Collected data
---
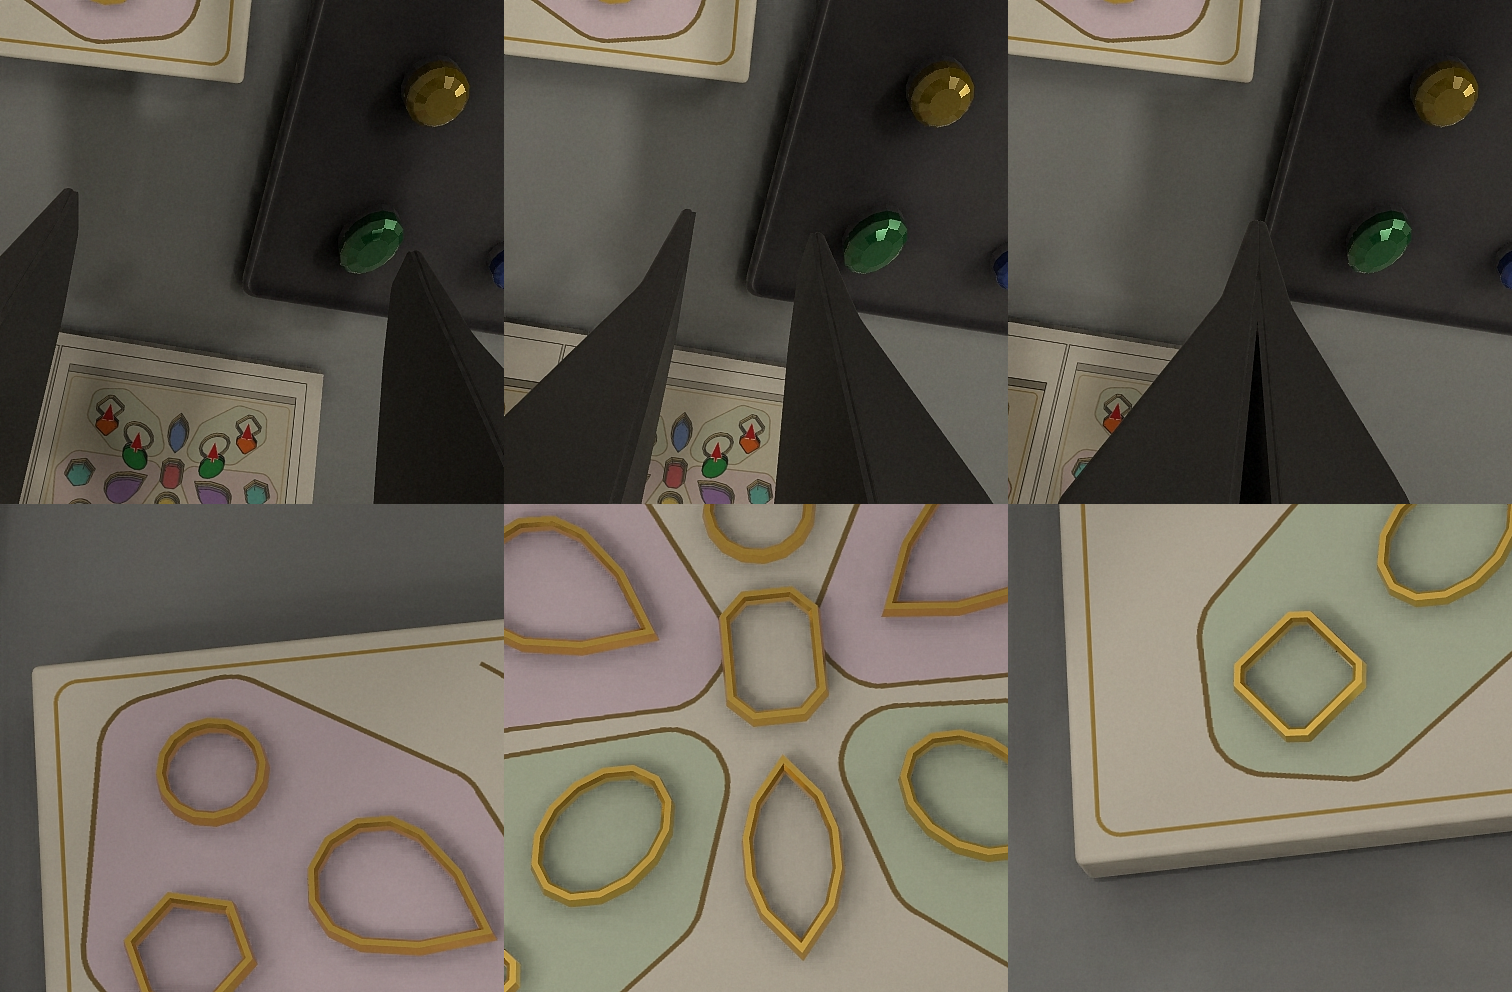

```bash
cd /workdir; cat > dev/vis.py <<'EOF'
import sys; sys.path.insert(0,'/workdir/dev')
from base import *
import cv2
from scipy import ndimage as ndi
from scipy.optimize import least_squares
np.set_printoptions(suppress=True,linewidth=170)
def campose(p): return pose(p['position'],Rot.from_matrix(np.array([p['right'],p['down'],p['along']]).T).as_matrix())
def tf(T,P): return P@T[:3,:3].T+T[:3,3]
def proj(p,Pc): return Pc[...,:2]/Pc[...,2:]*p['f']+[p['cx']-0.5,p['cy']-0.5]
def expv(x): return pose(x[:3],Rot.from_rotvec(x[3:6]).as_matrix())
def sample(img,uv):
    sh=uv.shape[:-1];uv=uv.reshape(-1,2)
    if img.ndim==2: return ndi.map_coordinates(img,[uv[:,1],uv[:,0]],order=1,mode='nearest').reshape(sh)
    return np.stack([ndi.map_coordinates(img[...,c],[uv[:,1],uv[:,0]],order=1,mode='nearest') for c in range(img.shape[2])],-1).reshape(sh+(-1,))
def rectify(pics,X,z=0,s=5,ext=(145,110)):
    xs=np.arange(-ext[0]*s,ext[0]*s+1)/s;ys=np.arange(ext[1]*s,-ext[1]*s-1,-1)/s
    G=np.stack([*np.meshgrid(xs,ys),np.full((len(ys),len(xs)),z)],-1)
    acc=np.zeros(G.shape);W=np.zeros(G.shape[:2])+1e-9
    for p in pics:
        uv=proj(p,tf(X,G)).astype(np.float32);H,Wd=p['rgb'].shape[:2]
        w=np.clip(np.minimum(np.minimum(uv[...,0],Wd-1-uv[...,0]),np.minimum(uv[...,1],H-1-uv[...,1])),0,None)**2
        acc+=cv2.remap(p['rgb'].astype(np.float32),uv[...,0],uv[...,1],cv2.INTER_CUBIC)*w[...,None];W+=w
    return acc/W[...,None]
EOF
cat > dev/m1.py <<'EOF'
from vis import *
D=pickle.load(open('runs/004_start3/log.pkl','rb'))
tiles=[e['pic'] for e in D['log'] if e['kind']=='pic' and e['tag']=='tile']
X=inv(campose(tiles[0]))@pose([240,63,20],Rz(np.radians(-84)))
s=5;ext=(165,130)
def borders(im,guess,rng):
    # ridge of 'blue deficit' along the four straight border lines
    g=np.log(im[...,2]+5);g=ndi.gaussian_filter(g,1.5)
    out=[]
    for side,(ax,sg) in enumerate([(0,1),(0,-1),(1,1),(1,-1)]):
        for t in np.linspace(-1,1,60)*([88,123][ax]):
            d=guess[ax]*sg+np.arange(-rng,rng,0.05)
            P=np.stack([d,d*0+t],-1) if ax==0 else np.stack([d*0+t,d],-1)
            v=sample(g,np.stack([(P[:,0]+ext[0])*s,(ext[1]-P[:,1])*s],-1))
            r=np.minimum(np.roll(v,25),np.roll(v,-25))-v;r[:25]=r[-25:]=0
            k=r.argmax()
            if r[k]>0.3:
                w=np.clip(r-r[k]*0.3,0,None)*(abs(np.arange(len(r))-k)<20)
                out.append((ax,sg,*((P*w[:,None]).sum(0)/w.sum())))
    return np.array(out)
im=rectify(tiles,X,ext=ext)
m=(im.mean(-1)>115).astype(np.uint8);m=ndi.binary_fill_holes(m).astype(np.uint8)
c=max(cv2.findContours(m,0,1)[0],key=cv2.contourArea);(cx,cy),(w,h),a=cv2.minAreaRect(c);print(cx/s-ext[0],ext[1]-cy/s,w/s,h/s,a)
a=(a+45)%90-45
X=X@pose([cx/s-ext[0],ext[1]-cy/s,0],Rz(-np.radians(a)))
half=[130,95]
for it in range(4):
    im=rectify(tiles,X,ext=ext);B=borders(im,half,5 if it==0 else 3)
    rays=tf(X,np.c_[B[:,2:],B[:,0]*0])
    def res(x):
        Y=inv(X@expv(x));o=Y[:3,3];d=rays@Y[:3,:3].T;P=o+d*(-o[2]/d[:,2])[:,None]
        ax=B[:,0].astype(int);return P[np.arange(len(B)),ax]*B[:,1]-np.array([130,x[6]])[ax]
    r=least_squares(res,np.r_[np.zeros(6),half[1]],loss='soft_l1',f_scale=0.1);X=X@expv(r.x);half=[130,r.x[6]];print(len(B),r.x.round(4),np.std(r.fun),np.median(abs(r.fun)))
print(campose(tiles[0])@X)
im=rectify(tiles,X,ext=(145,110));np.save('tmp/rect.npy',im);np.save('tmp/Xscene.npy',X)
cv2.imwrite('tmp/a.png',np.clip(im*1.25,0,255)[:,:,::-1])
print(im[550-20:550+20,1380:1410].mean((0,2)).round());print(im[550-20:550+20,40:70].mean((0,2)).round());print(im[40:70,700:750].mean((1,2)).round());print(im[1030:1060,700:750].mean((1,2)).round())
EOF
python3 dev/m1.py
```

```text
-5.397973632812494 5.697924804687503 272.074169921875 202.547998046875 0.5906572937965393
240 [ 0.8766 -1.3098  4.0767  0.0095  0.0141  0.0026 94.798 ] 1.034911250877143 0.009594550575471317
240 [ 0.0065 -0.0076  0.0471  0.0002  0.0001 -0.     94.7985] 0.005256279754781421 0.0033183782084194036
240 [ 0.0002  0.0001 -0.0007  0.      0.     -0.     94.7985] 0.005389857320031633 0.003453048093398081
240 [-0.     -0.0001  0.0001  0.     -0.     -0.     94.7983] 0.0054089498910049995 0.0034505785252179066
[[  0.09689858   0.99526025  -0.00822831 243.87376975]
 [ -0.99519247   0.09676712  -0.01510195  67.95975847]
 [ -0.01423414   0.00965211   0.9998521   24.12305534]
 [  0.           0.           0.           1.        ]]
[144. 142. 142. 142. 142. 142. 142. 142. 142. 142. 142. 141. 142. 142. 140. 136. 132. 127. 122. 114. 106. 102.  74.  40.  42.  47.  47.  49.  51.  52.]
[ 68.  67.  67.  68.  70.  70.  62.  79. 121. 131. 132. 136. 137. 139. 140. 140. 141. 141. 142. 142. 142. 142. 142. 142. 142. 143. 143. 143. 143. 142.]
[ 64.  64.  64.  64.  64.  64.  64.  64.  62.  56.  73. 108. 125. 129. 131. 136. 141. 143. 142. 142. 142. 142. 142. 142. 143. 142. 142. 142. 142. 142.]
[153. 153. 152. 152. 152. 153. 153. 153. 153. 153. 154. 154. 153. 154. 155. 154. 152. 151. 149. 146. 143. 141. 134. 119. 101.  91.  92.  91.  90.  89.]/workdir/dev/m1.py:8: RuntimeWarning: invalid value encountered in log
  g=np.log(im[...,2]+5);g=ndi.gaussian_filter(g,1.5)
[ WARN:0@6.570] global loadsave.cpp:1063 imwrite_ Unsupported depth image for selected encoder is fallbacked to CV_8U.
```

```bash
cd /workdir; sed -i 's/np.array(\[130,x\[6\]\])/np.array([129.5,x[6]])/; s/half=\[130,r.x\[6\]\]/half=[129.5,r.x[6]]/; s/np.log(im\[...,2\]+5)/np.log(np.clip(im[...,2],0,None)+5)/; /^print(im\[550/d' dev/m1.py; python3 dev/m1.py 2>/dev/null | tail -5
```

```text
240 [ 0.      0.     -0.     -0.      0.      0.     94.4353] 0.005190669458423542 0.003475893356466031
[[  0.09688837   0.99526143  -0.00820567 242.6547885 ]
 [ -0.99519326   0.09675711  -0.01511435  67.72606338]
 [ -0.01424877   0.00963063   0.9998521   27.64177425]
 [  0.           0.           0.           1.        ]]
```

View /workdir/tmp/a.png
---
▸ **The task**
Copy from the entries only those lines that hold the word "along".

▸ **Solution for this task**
def campose(p): return pose(p['position'],Rot.from_matrix(np.array([p['right'],p['down'],p['along']]).T).as_matrix())
    # ridge of 'blue deficit' along the four straight border lines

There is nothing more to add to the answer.